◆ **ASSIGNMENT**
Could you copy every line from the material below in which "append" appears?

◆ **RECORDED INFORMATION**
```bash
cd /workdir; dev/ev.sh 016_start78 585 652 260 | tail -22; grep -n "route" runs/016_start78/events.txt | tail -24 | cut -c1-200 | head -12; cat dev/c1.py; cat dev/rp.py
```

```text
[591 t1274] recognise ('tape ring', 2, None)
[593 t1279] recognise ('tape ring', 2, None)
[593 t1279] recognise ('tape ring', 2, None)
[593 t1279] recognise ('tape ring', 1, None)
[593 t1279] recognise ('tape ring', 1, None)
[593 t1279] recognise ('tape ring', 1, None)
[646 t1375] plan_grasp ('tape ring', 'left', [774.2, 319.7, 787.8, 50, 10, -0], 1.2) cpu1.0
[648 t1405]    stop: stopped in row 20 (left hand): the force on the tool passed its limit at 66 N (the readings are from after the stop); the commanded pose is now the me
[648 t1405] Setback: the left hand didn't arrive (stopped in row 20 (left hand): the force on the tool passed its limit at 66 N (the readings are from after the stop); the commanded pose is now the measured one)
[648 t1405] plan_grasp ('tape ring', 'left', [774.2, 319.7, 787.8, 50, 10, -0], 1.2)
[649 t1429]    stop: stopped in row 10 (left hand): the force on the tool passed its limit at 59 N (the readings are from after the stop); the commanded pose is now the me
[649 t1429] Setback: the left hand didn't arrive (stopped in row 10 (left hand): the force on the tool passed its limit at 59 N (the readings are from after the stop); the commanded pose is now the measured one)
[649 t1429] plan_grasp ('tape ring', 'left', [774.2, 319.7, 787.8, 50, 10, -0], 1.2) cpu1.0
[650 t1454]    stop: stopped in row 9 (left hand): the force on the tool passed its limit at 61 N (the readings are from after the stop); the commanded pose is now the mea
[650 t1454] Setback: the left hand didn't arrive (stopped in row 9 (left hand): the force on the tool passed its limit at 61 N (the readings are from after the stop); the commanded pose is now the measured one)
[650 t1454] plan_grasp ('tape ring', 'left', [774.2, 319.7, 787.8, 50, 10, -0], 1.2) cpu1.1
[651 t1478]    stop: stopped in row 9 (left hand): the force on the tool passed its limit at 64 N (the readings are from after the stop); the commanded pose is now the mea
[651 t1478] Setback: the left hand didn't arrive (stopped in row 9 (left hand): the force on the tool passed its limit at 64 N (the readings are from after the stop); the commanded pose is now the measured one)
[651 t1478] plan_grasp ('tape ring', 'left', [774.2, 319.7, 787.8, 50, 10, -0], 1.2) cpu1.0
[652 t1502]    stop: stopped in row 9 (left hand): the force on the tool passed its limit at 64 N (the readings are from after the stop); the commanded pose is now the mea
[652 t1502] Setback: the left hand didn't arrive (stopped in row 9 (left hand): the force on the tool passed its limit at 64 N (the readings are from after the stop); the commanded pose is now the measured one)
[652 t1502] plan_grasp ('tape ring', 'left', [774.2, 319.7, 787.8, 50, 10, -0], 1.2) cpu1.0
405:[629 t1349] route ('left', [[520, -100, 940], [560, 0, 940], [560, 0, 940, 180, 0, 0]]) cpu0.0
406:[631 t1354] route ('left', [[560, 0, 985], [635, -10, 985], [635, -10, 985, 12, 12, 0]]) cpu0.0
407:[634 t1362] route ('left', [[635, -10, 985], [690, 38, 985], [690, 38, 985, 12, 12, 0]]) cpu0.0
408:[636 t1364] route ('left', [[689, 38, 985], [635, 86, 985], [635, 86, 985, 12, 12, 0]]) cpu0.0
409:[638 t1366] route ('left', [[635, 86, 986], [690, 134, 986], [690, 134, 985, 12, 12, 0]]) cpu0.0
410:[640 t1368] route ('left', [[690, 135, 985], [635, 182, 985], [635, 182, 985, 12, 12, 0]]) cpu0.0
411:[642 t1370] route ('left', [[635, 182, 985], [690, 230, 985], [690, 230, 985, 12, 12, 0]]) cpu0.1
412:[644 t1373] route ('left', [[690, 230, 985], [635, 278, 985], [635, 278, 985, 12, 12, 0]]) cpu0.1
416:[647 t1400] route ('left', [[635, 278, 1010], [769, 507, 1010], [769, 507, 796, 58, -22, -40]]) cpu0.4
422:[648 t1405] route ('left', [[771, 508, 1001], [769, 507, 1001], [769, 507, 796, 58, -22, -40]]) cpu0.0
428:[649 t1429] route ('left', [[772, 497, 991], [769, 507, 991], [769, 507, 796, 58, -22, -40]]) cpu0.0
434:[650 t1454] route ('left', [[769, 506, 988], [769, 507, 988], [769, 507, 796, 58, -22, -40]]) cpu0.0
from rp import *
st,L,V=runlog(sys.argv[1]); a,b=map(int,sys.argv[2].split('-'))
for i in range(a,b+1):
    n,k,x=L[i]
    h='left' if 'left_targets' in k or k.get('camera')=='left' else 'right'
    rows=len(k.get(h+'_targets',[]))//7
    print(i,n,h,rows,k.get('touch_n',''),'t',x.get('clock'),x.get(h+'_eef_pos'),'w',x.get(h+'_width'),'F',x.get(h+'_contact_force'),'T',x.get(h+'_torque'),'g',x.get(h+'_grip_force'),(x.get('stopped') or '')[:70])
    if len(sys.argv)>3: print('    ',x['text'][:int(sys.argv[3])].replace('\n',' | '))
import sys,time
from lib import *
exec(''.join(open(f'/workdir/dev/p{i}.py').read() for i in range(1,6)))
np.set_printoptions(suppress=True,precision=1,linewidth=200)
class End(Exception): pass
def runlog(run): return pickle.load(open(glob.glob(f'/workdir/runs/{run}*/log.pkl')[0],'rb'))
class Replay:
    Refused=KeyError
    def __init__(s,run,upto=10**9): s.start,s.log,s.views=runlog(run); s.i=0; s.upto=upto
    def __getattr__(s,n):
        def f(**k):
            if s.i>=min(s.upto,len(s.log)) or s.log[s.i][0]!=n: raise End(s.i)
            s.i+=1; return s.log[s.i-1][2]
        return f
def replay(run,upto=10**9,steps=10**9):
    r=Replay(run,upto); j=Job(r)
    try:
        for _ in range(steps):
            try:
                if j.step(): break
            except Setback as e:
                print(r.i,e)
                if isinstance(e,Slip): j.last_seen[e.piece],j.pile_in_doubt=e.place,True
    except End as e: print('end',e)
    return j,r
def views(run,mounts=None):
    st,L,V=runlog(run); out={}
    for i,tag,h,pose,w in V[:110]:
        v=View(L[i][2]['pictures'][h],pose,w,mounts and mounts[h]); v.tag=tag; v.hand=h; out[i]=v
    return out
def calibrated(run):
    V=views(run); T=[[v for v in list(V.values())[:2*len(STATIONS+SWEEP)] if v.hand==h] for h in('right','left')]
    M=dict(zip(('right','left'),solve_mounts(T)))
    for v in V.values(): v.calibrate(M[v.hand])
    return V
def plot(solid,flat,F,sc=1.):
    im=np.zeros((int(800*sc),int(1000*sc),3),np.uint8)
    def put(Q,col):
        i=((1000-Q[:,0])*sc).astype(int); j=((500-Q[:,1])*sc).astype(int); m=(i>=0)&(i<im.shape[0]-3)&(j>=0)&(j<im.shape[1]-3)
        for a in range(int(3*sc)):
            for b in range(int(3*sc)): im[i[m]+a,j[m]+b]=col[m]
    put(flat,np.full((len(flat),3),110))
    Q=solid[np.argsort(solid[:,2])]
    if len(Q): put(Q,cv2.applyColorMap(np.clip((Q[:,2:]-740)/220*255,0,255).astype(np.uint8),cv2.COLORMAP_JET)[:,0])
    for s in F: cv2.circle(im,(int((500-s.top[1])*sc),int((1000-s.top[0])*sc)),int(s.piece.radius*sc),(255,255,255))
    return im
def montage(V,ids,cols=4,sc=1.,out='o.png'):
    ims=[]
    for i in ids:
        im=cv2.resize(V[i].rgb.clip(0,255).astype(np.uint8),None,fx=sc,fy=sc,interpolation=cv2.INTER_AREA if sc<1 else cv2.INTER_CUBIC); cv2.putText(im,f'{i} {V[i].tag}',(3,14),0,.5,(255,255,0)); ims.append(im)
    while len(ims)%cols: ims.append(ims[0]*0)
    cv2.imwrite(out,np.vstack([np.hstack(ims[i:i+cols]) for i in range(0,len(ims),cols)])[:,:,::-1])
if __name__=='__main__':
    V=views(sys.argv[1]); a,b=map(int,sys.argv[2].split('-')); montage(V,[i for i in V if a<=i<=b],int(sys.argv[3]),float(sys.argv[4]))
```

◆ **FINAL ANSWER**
        im=cv2.resize(V[i].rgb.clip(0,255).astype(np.uint8),None,fx=sc,fy=sc,interpolation=cv2.INTER_AREA if sc<1 else cv2.INTER_CUBIC); cv2.putText(im,f'{i} {V[i].tag}',(3,14),0,.5,(255,255,0)); ims.append(im)
    while len(ims)%cols: ims.append(ims[0]*0)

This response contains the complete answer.